Je relevai la tête avec surprise : c’était bien la voix d’une enfant d’Albion ; l’accent était pur, argentin ; s’il avait eu un peu plus d’assurance, on l’aurait pris pour celui d’une jeune fille bien élevée du comté, de Middlesex : et pourtant c’était ma nouvelle élève qui prononçait ainsi, la jeune maîtresse d’ouvrage à l’aiguille, dont la figure n’annonçait pas qu’elle crût avoir fait quelque chose d’extraordinaire ; personne d’ailleurs ne témoignait d’étonnement.
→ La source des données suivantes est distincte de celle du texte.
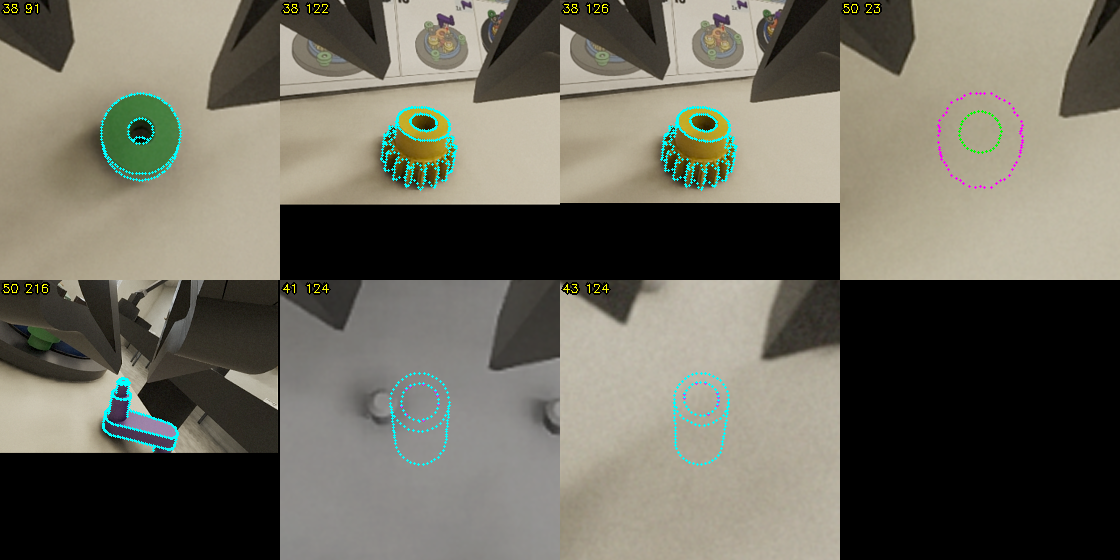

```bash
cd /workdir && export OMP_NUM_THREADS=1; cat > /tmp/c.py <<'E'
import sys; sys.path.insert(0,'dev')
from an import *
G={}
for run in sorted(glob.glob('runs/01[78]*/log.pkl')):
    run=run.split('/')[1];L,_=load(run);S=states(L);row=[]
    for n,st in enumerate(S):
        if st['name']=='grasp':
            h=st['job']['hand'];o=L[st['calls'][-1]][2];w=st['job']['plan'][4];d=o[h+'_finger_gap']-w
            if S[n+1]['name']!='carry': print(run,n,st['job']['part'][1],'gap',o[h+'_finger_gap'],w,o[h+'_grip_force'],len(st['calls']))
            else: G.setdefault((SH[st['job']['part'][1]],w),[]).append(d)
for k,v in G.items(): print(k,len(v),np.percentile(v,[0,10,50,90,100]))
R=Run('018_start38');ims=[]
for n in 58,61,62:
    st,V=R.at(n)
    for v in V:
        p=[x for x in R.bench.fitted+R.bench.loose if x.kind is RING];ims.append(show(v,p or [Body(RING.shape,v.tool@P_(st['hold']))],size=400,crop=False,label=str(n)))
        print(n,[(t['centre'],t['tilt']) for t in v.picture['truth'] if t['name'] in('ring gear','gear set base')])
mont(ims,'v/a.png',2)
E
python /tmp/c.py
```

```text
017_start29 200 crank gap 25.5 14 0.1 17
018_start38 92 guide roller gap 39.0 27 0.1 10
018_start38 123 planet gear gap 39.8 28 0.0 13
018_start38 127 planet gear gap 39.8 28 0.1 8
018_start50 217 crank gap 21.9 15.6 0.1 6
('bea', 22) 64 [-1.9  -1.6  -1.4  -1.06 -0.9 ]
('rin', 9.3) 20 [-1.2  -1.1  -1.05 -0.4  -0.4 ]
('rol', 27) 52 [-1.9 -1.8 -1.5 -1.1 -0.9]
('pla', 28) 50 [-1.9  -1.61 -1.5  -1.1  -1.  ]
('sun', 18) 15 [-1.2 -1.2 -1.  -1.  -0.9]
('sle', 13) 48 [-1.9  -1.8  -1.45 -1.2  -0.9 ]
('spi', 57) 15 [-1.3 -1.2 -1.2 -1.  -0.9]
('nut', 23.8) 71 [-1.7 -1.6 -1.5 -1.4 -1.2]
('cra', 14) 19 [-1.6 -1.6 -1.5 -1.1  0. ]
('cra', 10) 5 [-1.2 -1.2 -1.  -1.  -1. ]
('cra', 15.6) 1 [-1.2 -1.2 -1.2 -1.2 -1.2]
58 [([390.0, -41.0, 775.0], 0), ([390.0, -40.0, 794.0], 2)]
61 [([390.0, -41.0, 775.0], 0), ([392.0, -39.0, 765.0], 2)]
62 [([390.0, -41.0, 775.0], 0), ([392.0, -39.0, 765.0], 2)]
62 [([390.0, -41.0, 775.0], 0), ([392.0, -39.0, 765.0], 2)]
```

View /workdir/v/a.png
Mlle Reuter tricotait toujours avec assiduité ; néanmoins, lorsque le paragraphe fut achevé, elle m’honora d’un regard furtif ; sans apprécier complètement l’excellente manière dont lisait Mlle Henri, elle s’était bien aperçue qu’il y avait une énorme différence entre son accent et celui des autres élèves, et elle désirait savoir quelle était l’impression que j’avais pu en ressentir ; mais, cachant ma pensée derrière un masque d’une profonde indifférence, j’ordonnai à l’élève suivante de continuer le passage qui avait été commencé.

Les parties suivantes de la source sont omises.